カメラは落下する騎士を追っていく。館の地下には鼠たちの住処があり、そこでは鼠たちもまた人間と同様の喜怒哀楽の生活を営んでいる。紐でつり下げられた揺り籠をやさしく揺らしている母鼠、端の小部屋で酒を飲んで仰向けに寝そべっている鼠、洗濯物が干されている場面などには、作者の小動物に向けられた愛を感じた。館のた女たちには鼠に対する微塵の同情もないが、制作者にはたっぷりと憐憫の情が籠もっている。女の館の画面右で鶏が調理されている時、画面右では湯船に浸かっている女の目の前にオモチャのアヒルが浮かんでいる。殺し殺される生きものたちの闘争の現場から、死を免れているのはこのオモチャのアヒルだけである。

 皿に盛られた肉料理はたちまち骨と化す。晩餐後、地下の住処から一匹の鼠が出てきて主宰者〈蟷螂〉の左耳に何事かを囁く。〈蟷螂〉はメガネをかけてテーブルの下を覗き、TOMを発見すると有無も言わさずいきなり掴みだしてしまう。テーブルの下に居座るTOMは鼠たちの生活に支障をきたしていたらしい。この場面だけを見ると〈蟷螂〉はこの館で最も弱い者の願い事をかなえてやる慈悲深い祈祷者にも見えるのだが。

 

 たとえ〈蟷螂〉の祈祷が神聖にして愛と赦しに溢れていたとしても、人間は動物を殺して食することで命をながらえる。先に芋虫を瞬時に補食した鶏が、ここでは人間によって殺され調理され肉の塊となって食されている。鶏を丸ごと深鍋に入れて煮込む女に一片の同情もない。肉食文化の風土に育った者たちは飼育した動物を屠殺して調理することに格別の抵抗を覚えないかも知れない。が、農耕文化と仏教の教えに馴染んだ者には、この残酷な調理と旺盛な食事の場面には何か生々しくおぞましいものを感じる。煮込まれた鶏の〈爪〉や〈頭〉や〈目玉〉が皿にのせられているが、女たちは表情ひとつ変えずにむさぼり食っている。女の一人が〈蟷螂〉に内緒でテーブル下のTOMにも骨付き肉を与える。TOMはまるで餓鬼のように肉にかぶりつく。この晩餐会に出席している九人は例外なく殺した動物の肉を堪能しているのである。

 


    TOMがつまみ出され、鼠が地下の住処に戻った後、画面は教会堂の鐘が鳴り響く場面に変わる。続いて老人の顔がアップされ、その顔の表面を何か黒い影が左右に揺れる鐘の動きに合わせて不気味に揺れている。老人のかけているメガネの二つのレンズには、天井から宙吊りにされたTOMの揺らぐ姿が映っている。鐘、黒い影、宙吊りされたTOM――と映像は老人の顔の上で重なり変容するが、そのあいだ教会堂の鐘の音は絶え間なく鳴り響いている。

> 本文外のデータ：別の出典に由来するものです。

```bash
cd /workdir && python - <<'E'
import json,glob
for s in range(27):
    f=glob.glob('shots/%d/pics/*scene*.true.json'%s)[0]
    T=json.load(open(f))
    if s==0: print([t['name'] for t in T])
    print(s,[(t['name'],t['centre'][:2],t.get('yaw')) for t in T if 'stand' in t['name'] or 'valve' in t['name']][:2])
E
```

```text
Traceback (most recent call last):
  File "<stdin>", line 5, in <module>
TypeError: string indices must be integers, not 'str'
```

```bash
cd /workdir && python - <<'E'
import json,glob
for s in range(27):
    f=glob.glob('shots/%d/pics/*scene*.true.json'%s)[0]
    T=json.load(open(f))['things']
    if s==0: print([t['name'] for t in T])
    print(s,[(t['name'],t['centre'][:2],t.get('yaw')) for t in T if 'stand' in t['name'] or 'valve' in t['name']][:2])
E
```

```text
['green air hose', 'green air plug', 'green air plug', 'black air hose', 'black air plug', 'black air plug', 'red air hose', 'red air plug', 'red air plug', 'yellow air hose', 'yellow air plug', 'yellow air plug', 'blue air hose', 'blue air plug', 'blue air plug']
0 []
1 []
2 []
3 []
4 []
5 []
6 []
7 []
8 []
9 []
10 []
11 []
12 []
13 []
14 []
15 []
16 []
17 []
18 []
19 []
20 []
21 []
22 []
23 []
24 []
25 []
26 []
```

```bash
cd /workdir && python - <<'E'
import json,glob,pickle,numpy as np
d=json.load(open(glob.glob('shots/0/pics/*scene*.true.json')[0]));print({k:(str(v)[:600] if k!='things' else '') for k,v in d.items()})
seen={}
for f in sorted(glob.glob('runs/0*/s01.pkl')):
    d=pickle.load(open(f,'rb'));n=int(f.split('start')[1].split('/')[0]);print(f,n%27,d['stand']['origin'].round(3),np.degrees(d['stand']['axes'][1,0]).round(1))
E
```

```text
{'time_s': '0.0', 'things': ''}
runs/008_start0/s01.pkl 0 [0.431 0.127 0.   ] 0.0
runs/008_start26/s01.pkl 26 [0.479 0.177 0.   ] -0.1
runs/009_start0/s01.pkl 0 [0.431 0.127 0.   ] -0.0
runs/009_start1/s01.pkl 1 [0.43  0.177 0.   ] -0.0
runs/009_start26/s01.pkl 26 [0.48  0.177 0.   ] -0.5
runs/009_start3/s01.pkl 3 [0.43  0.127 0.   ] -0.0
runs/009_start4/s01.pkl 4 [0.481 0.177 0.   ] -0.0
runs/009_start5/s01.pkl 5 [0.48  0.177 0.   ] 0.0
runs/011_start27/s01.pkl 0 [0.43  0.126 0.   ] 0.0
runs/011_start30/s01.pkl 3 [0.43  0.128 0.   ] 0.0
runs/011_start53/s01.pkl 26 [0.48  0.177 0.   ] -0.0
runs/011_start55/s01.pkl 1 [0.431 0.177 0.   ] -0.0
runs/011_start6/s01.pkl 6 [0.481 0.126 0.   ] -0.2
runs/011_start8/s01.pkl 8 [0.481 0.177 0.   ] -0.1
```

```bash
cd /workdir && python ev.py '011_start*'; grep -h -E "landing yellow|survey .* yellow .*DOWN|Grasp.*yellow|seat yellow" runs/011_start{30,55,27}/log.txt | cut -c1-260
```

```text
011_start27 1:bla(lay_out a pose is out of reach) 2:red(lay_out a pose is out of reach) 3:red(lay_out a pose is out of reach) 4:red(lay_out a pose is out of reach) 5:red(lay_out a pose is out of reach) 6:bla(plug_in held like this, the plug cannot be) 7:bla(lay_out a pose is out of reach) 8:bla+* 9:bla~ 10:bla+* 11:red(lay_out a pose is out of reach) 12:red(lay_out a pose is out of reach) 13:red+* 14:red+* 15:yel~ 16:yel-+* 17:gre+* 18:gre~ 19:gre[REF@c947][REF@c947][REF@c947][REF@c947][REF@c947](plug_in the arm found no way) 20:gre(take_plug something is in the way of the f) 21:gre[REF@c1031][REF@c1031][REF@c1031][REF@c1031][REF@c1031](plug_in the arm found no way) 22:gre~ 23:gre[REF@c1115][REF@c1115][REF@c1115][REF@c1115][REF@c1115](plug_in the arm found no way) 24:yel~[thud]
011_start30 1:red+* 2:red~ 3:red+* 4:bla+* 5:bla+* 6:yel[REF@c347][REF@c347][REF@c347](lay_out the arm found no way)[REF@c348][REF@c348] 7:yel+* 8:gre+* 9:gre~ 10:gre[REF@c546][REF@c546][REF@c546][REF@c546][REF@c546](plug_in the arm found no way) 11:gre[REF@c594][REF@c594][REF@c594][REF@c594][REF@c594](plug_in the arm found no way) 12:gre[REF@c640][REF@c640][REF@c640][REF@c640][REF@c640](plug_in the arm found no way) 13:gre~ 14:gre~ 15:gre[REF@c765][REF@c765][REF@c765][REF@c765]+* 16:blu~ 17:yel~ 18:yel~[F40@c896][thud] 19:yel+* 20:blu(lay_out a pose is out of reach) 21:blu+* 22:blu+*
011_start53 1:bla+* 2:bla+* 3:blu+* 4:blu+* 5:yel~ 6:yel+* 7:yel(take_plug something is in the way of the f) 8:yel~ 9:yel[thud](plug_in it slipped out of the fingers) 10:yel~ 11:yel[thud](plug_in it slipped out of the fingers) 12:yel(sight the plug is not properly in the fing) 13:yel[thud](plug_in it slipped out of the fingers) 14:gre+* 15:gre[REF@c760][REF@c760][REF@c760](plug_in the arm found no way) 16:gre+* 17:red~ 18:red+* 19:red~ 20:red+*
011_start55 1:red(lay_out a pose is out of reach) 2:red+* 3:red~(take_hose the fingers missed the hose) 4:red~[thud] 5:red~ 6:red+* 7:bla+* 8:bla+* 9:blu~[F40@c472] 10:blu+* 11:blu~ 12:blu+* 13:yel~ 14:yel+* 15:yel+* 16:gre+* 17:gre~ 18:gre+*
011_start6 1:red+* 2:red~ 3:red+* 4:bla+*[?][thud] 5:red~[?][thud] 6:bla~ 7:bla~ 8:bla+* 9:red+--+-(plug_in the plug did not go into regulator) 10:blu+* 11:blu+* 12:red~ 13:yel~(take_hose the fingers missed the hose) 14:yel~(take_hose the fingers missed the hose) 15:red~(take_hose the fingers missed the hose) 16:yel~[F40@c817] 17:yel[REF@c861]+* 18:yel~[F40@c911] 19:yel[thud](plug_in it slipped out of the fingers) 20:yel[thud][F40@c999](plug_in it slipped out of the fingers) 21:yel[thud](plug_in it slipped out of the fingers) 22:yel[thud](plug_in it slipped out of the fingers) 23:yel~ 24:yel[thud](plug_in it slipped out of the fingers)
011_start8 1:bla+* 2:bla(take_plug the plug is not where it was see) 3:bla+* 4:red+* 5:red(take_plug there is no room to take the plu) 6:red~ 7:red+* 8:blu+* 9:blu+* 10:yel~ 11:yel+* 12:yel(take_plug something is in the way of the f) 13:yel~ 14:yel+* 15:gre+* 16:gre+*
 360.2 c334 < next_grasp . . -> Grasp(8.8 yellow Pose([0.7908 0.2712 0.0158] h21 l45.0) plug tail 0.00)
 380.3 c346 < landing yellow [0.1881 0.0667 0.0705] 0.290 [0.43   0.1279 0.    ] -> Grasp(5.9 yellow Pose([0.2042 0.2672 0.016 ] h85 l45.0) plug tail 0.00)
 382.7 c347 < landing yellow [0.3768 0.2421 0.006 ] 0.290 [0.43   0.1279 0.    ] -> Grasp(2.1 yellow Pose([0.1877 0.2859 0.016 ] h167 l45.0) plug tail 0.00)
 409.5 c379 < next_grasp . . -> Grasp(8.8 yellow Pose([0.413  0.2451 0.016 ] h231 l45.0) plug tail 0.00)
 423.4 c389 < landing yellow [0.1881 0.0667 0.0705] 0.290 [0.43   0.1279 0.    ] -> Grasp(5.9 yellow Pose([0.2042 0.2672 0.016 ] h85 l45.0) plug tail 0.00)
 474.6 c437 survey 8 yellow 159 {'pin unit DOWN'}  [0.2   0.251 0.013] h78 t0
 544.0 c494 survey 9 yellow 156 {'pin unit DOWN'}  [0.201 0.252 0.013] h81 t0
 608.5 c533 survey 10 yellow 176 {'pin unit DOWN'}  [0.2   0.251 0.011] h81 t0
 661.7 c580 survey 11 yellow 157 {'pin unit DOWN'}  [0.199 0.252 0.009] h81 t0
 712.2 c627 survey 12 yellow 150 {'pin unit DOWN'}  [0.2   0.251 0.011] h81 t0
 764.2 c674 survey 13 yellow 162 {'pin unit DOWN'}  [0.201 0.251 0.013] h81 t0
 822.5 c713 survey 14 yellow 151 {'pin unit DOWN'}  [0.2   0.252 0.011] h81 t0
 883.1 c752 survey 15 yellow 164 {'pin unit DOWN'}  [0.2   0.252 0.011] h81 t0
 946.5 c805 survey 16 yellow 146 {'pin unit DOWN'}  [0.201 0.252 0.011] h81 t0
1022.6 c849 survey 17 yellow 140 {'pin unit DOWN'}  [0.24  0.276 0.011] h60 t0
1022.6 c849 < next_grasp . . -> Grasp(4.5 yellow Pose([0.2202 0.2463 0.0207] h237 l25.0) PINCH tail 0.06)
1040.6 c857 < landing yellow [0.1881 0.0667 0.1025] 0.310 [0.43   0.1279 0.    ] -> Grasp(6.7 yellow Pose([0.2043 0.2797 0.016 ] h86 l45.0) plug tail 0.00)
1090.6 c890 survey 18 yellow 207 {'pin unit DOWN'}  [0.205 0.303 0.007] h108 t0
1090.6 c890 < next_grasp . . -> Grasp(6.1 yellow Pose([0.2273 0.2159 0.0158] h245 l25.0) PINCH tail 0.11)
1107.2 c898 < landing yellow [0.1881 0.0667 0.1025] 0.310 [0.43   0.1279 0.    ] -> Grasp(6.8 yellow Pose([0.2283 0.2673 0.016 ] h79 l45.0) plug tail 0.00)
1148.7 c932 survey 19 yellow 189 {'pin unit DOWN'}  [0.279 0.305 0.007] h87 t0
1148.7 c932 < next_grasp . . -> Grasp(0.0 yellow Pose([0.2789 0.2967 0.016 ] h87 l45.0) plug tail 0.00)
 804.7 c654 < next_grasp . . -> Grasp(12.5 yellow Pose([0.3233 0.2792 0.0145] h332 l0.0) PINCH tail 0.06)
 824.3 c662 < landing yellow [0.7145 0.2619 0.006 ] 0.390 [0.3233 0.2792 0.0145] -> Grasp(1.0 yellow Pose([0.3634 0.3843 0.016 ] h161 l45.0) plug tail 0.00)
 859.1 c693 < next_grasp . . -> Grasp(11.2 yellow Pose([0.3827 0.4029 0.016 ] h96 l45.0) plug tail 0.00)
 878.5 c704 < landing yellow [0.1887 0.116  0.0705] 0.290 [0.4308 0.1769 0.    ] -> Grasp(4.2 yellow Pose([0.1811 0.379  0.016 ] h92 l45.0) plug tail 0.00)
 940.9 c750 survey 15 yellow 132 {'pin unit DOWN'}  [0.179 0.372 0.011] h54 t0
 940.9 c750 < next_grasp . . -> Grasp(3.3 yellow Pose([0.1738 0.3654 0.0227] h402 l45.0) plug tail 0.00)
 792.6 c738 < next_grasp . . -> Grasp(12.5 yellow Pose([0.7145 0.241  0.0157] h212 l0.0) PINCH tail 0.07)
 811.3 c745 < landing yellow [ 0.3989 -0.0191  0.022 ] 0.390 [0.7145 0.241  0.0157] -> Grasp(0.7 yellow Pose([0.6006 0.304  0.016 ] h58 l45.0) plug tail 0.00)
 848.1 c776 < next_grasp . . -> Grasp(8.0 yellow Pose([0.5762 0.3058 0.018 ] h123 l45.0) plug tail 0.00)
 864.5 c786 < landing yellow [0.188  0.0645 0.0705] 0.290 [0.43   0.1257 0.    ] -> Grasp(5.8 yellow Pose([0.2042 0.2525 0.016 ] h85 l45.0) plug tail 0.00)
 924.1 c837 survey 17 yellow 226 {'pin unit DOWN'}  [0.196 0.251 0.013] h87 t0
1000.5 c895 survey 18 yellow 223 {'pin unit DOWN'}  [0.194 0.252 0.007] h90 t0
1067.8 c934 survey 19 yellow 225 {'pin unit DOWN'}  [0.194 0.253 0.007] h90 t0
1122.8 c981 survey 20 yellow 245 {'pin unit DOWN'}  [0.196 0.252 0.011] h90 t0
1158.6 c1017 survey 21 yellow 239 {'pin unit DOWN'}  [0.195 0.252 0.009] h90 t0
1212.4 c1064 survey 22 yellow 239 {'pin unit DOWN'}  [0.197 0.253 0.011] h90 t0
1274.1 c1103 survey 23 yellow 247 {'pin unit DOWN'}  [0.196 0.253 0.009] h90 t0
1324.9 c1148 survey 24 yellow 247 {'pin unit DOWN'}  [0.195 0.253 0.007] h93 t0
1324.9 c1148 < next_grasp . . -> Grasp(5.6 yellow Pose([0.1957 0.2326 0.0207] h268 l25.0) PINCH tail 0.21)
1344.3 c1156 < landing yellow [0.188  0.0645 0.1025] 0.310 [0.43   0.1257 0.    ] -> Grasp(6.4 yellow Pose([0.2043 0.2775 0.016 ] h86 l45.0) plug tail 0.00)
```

 画面は一挙に、晩餐会の光景へと変換する。テーブルの中央には把っ手付きの鍋が置かれ、左右に三人ずつ、正面に一人、計七人の女たちが席についている。皿には鶏の頭や骨付き肉が置かれている。

 天井から吊された笠をかぶった電灯が縦(画面上下)に大きく揺れると、出席者の顔ぶれや鍋が替わっている。第二回目の揺れ(画面下から上)の時には鍋の蓋がずれて隙間から鶏の脚(三本の爪)が突き出している。正面の席には小さな女に代わって耳の長いウサギが座っている。揺り戻しの時(画面上から下)、鍋は四個の卵が入っている鳥の巣に変わり、老人はすっかり蟷螂の姿になっている。第三回目の揺れの時には巣の中の卵の一つが割れている。雛の姿はなく孵ったのかどうかは不明である。画面右奥にシカが、正面にバケツをかぶったウサキが座っている。揺り戻しの時には四つの卵すべてが割れており、画面左の席には舌を延ばし牙を剥き出しにした縫いぐるみのクマが座っている。画面下にいた蟷螂の姿はなく、外套だけが抜け殻のように置かれている。

 

 

 


 続いてカメラは皿の上にのった骨付き肉(ナイフとフォークの間)、鶏の脚、雛鳥の肉、クロースの上に直に置かれた鶏の目玉などを映し出す。これらは姿を消した蟷螂老人の目の前にあったものだ。

 次に画面はテーブルクロースが掛け布団代わりになって眠りについた木こりや女たちを覆い、晩餐会の場所は女たちの館の一室から大木に囲まれた森へと移行し、それはさらに雪の積もった道となって奥へと続き、その雪道にはなにものかの足跡が残されている。カメラは、暗く深い、果てしのない森の奥へ奥へと突き進む、その姿なきなにものか(おそらく蟷螂であろう)の後を執拗に追いかける。